The remaining issue is medical expenses. None are awarded for treatment of the noncompensable January 31, 1992, injury. Becuase all the bills for treatment after that date involve treatment of the noncompensable injury, the respondent is not liable for them.

However, the applicant submits a bill of $511.89 from Baldwin Chiropractic Health Center, s. c., for treatment by Dr. Jacot from January 18 to 30, 1992. The bill has been paid by the applicant's health insurer, Blue Cross Blue Shield. Dr. Jacot was the applicant's second choice under sec. 102.42 (2), Stats., not the first as the applicant argues. The fact that the employer referred the applicant to the Ramsey Clinic did make the applicant's treatment there involuntary or not chosen (especially since he treated there in August 1991 for bronchitis unrelated to his work injury.) However, even though his treatment with Dr. Jacot was a second choice, the applicant needed only to provide notice to the employer of that choice under sec. 102.42 (2), Stats., and the commission has consistently held that advance notice is not required. Moreover, the respondent does not specifically contest payment for the treatment rendered by Dr. Jacot in its brief. The commission concludes the treatment was reasonable and necessary, and that Blue Cross Blue Shield is thus entitled to reimbursement for it.

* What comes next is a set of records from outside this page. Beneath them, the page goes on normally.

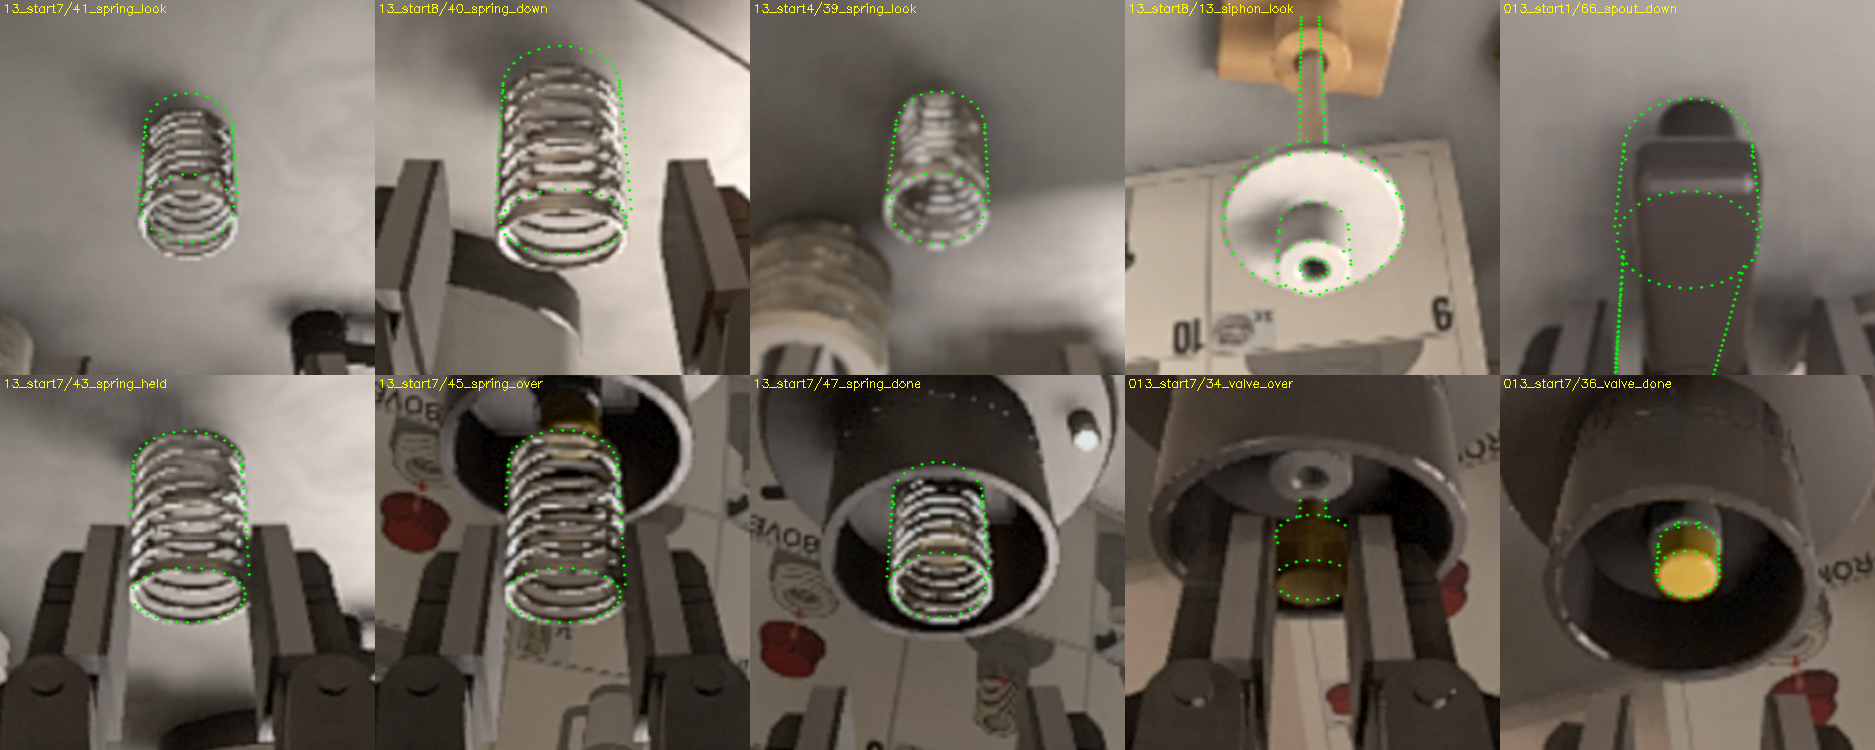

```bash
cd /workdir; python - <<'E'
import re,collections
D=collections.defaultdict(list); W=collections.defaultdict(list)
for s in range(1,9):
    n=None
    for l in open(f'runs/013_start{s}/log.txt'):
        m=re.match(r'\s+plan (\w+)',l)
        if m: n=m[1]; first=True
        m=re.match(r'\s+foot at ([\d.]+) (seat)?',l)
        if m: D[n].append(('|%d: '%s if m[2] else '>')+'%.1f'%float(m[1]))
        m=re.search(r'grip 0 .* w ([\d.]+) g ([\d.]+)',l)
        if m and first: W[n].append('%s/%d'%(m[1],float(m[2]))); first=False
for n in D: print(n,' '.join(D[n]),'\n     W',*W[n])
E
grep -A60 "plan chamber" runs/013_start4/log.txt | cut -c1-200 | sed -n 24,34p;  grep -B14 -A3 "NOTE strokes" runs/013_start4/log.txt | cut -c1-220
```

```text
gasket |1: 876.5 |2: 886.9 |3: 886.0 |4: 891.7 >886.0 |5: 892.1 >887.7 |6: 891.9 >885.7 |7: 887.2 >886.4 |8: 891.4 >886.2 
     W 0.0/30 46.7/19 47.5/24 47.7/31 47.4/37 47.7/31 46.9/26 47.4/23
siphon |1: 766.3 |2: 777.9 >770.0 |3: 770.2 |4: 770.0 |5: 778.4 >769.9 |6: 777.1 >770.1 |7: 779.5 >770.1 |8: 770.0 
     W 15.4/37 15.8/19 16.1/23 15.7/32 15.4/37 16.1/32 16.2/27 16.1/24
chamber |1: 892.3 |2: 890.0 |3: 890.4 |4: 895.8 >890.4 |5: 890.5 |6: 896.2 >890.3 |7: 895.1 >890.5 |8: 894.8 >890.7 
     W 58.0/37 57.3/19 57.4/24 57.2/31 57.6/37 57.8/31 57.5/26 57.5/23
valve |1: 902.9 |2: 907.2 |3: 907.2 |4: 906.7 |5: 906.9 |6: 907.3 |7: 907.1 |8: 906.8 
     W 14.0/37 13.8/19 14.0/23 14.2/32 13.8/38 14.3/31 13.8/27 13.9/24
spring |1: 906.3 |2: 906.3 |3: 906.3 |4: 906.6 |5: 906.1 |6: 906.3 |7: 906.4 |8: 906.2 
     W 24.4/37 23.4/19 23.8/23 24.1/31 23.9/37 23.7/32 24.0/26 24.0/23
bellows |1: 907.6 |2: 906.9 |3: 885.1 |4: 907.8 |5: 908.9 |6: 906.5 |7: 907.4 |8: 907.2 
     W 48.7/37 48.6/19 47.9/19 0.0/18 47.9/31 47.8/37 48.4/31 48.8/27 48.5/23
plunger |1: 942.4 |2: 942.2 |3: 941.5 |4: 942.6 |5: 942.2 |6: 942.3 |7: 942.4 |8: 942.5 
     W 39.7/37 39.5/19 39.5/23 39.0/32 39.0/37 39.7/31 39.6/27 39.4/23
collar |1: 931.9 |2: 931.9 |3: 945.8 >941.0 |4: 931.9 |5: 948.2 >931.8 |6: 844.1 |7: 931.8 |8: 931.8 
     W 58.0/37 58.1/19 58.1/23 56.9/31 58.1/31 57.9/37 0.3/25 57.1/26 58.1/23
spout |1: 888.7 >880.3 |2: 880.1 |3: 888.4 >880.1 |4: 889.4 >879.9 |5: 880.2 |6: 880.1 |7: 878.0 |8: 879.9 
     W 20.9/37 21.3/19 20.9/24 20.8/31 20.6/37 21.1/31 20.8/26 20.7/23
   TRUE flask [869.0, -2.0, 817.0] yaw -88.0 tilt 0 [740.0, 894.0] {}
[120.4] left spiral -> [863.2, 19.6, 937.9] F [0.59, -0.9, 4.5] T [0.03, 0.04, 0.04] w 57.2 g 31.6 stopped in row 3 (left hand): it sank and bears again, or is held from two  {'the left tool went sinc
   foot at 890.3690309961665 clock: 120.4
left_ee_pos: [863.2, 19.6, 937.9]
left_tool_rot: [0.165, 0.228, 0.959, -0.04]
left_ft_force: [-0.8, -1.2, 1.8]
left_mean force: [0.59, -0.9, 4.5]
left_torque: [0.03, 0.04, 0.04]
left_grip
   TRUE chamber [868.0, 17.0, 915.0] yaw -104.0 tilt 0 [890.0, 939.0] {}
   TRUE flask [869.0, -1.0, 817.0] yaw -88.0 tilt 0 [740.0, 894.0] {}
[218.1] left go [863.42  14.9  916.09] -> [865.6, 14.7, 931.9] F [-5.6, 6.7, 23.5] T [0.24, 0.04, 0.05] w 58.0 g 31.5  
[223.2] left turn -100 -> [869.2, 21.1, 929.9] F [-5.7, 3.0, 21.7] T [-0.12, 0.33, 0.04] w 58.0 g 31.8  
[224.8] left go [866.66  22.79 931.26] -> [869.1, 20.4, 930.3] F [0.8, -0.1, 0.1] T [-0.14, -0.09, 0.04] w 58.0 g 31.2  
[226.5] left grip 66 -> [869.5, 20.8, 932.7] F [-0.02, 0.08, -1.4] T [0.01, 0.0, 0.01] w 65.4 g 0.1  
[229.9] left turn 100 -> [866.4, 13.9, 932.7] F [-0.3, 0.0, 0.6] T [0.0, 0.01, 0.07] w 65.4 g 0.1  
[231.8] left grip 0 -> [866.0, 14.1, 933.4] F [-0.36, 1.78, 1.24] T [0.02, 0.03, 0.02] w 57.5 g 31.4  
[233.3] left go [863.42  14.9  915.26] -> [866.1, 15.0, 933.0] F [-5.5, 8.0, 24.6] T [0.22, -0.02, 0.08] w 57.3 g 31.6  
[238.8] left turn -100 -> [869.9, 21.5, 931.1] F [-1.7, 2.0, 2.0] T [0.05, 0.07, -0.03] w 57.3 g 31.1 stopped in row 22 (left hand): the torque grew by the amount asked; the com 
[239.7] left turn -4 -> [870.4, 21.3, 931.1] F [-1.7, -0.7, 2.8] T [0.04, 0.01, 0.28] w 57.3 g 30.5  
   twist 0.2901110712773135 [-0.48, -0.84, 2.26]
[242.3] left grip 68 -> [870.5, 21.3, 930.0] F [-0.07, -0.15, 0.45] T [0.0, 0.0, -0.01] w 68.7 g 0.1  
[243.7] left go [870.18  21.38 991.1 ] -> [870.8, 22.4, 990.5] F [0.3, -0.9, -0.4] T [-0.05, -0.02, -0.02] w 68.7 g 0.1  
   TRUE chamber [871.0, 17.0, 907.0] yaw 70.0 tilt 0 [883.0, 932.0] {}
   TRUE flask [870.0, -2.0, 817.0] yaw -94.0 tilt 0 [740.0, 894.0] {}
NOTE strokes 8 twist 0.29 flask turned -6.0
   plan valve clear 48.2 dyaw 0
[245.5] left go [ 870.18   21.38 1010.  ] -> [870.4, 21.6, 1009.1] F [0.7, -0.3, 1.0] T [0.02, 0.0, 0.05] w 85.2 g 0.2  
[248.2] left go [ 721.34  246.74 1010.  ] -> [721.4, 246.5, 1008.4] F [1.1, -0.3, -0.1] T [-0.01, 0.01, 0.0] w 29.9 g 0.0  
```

Exhibit E also indicates that the applicant paid $48.60 for drugs prescribed by Dr. Folkestadt in December 1990. He is entitled to reimbursement for this expense. The only other bill for service rendered before January 31, 1992 is from the Ramsey Clinic in the amount of $70.00. However, the commission cannot tell what services this bill is associated with, so reimbursement of it is not ordered.

In sum, no benefits for additional permanent partial disability beyond that conceded are awarded. Medical expenses are awarded consistent with this decision. An interlocutory order is appropriate to preserve future claims with respect to indemnity under the vocational rehabilitation law, her loss of earning capacity claim, and future medical expenses.

NOW, THEREFORE, the Labor and Industry Review Commission makes this


The decision of the administrative law judge is modified to conform to the foregoing and, as modified, is affirmed.

Within 30 days from the date of this decision, the employer and insurer shall pay, as reimbursement for medical treatment expenses, Forty-eight dollars and sixty cents ($48.60) to the applicant and Five hundred eleven dollars and sixty-nine cents ($511.69) to Blue Cross Blue Shield.

Jurisdiction is reserved to permit further hearings, findings and orders with respect to: indemnity during vocational rehabilitation under secs. 102.61 and 102.43 (5), Stats.; permanent partial partial disability for loss of earning capacity during the statute of limitations under sec. 102.44 (6), Stats.; and future medical treatment expenses under sec. 102.42, Stats.

Dated and mailed at Madison, WI, September 29, 1994
ND 3.38

Pamela I. Anderson, Chairman

Richard T. Kreul, Commissioner

James R. Meier, Commissioner



Appealed to Circuit Court, which affirmed.  Appealed to Court of Appeals; reversed and remanded sub nom. Todd E. Lange v.  LIRC, Ideal Door Company and Fireman's Fund Ins. Co. 215 Wis. 2d 561, 573 N.W.2d 856 (Ct. App., 1997).